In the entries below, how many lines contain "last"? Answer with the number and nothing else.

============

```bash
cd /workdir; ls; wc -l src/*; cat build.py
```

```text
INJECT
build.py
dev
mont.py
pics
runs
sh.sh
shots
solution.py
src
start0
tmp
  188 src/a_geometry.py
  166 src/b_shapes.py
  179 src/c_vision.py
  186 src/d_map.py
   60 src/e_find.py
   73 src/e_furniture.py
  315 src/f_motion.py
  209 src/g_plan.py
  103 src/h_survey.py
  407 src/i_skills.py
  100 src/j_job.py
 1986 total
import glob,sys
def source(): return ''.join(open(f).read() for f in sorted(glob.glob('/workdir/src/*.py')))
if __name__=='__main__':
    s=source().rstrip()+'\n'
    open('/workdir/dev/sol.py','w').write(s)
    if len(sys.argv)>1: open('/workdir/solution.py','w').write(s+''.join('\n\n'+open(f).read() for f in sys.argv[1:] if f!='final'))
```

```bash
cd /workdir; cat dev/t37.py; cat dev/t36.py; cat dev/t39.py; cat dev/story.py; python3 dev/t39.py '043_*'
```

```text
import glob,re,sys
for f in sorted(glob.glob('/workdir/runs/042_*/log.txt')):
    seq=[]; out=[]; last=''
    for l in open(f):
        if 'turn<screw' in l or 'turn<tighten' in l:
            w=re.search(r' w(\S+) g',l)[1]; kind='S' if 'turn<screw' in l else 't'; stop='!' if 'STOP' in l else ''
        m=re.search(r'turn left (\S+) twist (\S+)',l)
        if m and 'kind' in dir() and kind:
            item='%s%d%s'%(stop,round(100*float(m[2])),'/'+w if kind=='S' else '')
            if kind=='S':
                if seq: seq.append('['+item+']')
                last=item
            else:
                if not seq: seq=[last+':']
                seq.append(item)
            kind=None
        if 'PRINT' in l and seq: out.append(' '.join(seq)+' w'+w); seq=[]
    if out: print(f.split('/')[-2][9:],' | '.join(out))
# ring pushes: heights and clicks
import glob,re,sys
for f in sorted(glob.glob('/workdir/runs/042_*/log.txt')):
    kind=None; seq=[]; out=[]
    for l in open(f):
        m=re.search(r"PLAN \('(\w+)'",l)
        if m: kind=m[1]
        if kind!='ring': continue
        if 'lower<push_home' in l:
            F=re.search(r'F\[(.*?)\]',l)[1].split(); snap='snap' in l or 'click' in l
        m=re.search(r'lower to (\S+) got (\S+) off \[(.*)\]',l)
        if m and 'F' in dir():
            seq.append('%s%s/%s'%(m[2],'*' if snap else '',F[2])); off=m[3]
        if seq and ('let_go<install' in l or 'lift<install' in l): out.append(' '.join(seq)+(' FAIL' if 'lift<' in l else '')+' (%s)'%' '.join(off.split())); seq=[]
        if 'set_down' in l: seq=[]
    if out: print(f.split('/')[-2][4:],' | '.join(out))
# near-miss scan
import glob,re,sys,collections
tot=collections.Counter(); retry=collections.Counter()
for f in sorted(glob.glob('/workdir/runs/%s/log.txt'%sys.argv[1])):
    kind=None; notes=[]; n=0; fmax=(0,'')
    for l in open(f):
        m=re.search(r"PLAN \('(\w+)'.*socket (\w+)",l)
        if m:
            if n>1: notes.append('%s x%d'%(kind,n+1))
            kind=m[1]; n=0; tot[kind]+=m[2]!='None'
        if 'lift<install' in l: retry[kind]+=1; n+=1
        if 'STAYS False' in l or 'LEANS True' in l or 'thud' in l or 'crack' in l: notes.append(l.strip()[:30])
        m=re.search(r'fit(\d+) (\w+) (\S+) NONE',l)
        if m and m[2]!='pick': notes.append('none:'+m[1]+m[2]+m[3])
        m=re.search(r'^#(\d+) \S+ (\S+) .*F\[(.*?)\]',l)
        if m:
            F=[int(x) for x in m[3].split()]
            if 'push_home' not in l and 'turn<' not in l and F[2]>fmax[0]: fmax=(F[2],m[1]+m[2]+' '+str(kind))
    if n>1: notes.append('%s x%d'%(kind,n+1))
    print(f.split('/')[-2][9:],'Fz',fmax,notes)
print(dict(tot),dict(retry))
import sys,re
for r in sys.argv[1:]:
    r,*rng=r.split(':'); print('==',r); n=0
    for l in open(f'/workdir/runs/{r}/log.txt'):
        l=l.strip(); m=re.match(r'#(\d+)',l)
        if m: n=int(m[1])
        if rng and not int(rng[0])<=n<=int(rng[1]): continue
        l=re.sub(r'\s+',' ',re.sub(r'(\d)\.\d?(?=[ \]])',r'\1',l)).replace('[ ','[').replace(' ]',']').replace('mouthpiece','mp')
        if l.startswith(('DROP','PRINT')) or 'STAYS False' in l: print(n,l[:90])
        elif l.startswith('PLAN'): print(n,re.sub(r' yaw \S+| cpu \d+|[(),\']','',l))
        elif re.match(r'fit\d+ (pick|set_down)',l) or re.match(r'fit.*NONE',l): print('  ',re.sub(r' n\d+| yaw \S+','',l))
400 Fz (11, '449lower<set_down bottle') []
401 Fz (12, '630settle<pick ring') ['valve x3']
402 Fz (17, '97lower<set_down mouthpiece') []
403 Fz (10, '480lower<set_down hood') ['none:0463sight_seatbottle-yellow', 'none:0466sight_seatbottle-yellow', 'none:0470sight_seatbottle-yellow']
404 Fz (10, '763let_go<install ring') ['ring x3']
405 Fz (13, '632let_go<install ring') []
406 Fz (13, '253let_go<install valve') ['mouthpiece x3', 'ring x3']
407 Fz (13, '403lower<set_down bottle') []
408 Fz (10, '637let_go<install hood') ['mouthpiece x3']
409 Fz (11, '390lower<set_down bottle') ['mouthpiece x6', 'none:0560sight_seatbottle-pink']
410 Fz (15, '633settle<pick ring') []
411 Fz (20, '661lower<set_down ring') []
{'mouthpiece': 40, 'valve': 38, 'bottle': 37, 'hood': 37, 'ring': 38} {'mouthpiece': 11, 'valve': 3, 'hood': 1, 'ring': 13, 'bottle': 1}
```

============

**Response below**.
3